We laid dormant for a while, only fucking each other, then a few years later, the friend who asked me to take her virginity came for a visit and we all three ended up fucking. She had gotten better and although, again, I was very opposed to it at first, I let her take some control with me. It was the first time I ever squirted during sex. It felt good to have the experience of ejaculation, but still very weird. That strange grossness and guilt I always felt when I used certain parts of my body crept in. We paired off, which was very new to us. I let her fuck my girlfriend while I wasn’t there and we fucked alone. Just once.
The Straight Couple
We made friends with a straight couple and slept with them one night. I watched the guy fuck my girlfriend, while I fucked his girlfriend. He went down on me for a little while and wasn’t too bad at it, but I felt really uncomfortable and stopped it. I never touched him. He lied about wearing a condom and his girlfriend kept saying his name while I went down on her. It was super weird. After they broke up, the girlfriend came to our place wanting to hook-up with us alone. It was alright, but sort of strange because she had no idea what she was doing when it came to getting a female-bodied person to orgasm.
In my mid-20s, I married my girlfriend, but that didn’t stop us from continuing our sexual experiments. Part of the reason I married her was because this was the sort of thing we both enjoyed. We found a girl while we were honeymooning the Keys and went back to her super fancy "clothing optional" hotel. I wasn’t too keen on getting naked, but figured YOLO or whatever and jumped into the hot tub with the girls in the buff. I watched them kiss and mess around while I drank. We went back to her room, smoked weed, and I fucked them both til they came. She tried to touch me, but my wife redirected her. My wife was a pro at that and I love her for it. We found out later after friending her on Facebook that she was a Republican. Random hook-ups sort of lost their fun after that.
Less than a year later, I came out as a trans man. I was done living a lie and pretending to be female. When I started transitioning to male, I met another guy at a support meeting.

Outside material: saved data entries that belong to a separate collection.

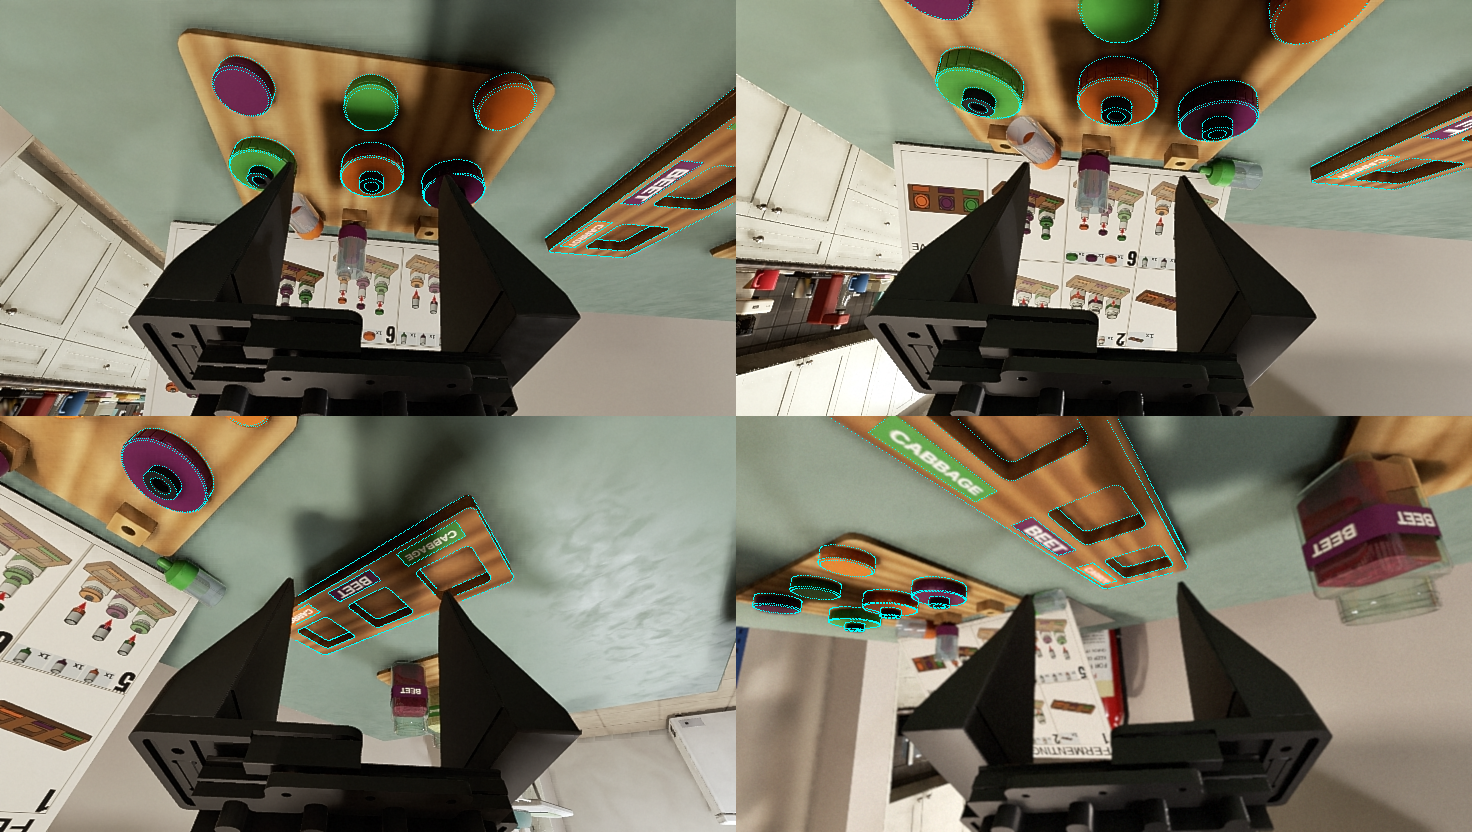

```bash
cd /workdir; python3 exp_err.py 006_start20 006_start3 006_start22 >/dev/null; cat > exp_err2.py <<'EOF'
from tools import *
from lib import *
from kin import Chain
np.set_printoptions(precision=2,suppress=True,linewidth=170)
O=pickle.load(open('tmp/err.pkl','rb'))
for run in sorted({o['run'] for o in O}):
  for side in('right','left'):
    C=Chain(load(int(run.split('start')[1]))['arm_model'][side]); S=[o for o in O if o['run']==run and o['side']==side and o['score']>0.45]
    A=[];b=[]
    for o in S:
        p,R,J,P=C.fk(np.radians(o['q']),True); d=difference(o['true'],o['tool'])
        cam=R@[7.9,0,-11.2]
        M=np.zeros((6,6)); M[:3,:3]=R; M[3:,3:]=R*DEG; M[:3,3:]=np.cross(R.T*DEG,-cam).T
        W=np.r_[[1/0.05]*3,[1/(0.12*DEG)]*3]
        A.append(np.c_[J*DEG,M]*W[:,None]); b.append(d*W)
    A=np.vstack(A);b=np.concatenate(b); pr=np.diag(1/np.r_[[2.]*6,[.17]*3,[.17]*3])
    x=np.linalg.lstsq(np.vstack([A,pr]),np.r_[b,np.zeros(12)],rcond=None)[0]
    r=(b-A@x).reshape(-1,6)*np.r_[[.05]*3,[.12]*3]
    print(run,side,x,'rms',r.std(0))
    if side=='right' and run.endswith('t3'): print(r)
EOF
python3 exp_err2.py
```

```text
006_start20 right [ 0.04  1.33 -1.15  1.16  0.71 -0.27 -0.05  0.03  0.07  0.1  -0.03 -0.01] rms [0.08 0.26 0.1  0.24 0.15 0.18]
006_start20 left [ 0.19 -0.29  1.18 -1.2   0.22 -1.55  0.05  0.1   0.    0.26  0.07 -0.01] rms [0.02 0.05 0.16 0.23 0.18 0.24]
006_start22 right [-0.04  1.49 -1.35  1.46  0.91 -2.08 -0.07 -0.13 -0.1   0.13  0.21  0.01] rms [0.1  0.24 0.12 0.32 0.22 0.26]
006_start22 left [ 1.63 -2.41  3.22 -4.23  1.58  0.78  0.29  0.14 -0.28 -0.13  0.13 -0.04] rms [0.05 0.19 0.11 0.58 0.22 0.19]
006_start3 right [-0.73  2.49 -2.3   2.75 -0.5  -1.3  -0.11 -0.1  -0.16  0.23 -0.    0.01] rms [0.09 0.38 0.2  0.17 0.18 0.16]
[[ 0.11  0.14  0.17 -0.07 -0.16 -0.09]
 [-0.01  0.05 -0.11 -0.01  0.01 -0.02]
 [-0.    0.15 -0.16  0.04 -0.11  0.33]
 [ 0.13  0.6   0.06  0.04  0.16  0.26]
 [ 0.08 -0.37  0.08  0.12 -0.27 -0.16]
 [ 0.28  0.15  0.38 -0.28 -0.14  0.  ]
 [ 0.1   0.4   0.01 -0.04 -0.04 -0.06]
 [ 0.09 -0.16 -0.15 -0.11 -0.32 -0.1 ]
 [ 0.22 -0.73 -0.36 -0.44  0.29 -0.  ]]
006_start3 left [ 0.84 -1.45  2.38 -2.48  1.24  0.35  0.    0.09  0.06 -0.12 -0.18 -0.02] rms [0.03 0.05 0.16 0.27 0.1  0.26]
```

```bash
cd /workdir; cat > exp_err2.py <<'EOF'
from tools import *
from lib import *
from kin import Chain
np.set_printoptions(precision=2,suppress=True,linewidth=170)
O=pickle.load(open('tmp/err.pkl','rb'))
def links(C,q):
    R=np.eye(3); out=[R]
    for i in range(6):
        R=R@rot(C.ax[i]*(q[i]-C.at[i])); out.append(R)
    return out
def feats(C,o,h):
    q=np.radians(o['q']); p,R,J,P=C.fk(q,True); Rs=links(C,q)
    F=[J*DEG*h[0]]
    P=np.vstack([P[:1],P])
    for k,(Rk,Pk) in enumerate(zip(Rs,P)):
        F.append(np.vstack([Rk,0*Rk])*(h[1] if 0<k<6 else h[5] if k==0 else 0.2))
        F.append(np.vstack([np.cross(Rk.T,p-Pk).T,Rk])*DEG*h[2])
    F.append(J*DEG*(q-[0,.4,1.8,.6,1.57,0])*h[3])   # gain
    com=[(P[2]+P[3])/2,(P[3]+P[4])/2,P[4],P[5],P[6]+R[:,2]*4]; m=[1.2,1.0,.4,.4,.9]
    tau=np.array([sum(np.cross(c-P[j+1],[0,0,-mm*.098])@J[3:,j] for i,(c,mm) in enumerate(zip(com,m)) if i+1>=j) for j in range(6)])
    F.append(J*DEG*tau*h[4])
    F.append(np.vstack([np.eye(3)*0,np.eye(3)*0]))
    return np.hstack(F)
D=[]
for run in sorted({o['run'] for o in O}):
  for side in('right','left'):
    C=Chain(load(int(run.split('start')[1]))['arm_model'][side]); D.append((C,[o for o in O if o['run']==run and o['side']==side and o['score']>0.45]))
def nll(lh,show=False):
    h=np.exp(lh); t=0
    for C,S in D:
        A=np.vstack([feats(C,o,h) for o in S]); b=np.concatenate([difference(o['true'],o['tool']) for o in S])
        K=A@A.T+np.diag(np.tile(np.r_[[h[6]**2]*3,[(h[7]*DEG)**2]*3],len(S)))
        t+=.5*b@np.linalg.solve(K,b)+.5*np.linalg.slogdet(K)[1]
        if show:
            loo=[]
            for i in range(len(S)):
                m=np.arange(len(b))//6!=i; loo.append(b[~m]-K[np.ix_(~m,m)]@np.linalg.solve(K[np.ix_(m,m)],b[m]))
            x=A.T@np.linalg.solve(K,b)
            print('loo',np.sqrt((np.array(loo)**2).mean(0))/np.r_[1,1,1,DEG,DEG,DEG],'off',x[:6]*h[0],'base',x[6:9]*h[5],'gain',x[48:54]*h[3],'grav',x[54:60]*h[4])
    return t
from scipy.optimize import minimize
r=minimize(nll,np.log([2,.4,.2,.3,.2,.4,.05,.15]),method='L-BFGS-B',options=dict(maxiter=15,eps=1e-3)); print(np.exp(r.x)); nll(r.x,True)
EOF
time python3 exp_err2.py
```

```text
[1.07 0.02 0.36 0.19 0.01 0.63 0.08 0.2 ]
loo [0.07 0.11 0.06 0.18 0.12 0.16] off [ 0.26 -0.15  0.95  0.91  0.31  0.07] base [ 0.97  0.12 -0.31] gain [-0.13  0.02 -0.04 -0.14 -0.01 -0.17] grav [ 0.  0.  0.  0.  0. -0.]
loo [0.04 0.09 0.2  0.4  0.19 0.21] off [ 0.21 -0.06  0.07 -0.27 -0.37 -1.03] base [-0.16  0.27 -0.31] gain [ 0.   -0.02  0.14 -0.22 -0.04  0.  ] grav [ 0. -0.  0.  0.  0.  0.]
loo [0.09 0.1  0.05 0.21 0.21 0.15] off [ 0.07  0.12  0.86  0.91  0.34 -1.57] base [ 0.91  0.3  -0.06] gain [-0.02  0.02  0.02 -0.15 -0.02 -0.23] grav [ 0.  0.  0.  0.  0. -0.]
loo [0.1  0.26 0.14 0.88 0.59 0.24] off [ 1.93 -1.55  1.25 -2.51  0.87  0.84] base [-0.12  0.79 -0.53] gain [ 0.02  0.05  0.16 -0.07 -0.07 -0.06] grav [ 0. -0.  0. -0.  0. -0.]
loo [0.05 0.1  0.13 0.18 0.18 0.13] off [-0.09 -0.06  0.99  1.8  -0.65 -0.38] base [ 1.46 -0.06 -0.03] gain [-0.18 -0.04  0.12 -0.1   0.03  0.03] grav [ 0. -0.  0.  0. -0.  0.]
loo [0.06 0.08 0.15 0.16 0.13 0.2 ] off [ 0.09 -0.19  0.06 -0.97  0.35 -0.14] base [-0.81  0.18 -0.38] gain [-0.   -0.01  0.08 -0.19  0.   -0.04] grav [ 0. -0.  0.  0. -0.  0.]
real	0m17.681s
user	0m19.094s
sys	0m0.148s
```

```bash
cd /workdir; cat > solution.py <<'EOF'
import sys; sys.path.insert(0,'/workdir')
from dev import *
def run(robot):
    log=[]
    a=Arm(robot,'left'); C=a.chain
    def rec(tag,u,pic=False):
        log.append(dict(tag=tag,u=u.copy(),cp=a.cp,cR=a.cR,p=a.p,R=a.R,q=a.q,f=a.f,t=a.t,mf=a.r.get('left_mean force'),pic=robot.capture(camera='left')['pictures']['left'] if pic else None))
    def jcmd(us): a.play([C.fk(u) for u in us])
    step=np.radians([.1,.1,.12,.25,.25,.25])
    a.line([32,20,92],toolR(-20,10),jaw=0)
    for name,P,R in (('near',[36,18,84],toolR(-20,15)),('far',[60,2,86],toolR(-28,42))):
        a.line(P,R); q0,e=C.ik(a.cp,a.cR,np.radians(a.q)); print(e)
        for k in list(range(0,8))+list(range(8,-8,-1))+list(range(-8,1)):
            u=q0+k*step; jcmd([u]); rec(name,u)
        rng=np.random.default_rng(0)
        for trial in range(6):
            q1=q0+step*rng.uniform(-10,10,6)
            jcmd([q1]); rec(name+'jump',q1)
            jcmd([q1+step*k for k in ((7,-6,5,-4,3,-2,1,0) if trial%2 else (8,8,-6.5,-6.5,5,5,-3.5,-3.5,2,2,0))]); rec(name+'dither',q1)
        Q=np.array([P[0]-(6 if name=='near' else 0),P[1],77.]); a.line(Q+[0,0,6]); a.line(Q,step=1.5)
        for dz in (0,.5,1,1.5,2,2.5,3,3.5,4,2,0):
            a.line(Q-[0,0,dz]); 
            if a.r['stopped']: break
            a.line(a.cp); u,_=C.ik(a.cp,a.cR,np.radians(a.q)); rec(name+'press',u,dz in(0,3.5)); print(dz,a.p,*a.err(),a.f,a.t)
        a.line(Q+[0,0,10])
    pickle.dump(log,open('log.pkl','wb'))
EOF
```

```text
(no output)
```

We hit it off and my wife and I started plotting out our moves to hook-up with him. I found out he had never been with another guy before and this would be my first sexual experience with a guy who knew I was male. Drunk at a house party, we ended up in a room with him and his ex-girlfriend. Too timid to touch each other or make a wrong move, we fucked the girls and they fucked each other.
It took three more times of us all sleeping together for us to do more than kiss. We went off by ourselves one night and screwed like animals on the living room couch. We fucked so hard we both bled. It was painful and freeing. A year later, we’ve figured things out a bit more. We’re currently in a triad relationship. My wife, him, and myself. We all have regular sex paired-off and with all three of us. There’s no jealousy and so far, everything is wonderful. I have never been happier. As sexually fulfilled as I am, there is talk about opening up the relationship to have more experiences. Not emotional, but sexual, relationships. I feel good and prepared for that. I’m not sure where, how, or when that will start, but I’m ready to make up for lost time.
I'm married and super partnered to one woman and one man who I adore, but this list is not done.